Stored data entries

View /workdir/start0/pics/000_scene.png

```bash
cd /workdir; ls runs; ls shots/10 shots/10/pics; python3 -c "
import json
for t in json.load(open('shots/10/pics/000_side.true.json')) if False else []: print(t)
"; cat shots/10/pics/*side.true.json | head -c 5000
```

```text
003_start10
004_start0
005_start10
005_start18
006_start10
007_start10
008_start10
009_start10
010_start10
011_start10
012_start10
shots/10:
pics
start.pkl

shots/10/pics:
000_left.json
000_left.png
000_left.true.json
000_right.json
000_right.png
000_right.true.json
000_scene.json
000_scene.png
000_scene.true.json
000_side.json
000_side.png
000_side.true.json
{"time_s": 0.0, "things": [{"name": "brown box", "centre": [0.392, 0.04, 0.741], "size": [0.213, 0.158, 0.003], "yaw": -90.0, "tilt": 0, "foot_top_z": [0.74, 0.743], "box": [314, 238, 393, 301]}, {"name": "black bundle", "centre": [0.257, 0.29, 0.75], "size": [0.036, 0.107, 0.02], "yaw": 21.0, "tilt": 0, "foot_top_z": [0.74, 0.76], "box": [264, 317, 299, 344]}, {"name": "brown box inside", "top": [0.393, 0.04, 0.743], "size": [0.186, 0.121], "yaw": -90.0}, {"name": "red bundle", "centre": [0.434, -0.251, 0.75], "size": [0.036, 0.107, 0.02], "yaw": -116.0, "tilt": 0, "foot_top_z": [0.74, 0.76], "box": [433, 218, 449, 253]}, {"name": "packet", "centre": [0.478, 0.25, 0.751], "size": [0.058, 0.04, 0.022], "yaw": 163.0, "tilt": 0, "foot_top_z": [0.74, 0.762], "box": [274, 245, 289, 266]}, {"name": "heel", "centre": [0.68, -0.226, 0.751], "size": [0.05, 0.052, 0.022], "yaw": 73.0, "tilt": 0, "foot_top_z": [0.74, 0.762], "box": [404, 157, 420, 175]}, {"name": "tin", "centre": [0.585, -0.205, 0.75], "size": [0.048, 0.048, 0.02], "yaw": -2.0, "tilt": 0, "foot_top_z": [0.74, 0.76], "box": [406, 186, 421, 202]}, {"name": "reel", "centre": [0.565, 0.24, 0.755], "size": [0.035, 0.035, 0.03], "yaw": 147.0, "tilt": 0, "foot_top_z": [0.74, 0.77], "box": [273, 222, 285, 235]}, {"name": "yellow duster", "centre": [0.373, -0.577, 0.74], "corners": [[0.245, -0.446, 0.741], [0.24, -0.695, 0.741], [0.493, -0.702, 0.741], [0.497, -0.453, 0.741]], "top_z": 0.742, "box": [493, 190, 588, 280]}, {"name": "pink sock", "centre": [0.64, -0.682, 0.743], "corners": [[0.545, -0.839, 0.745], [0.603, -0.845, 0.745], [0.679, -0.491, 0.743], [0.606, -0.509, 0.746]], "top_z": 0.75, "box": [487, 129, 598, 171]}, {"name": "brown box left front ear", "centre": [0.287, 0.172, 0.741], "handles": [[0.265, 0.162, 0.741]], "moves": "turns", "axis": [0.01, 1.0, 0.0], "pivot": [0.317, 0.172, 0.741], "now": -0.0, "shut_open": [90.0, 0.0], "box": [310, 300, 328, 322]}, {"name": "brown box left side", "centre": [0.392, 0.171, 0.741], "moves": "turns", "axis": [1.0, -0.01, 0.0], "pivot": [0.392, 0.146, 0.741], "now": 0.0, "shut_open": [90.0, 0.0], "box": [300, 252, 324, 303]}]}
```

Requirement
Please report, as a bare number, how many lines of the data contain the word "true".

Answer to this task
6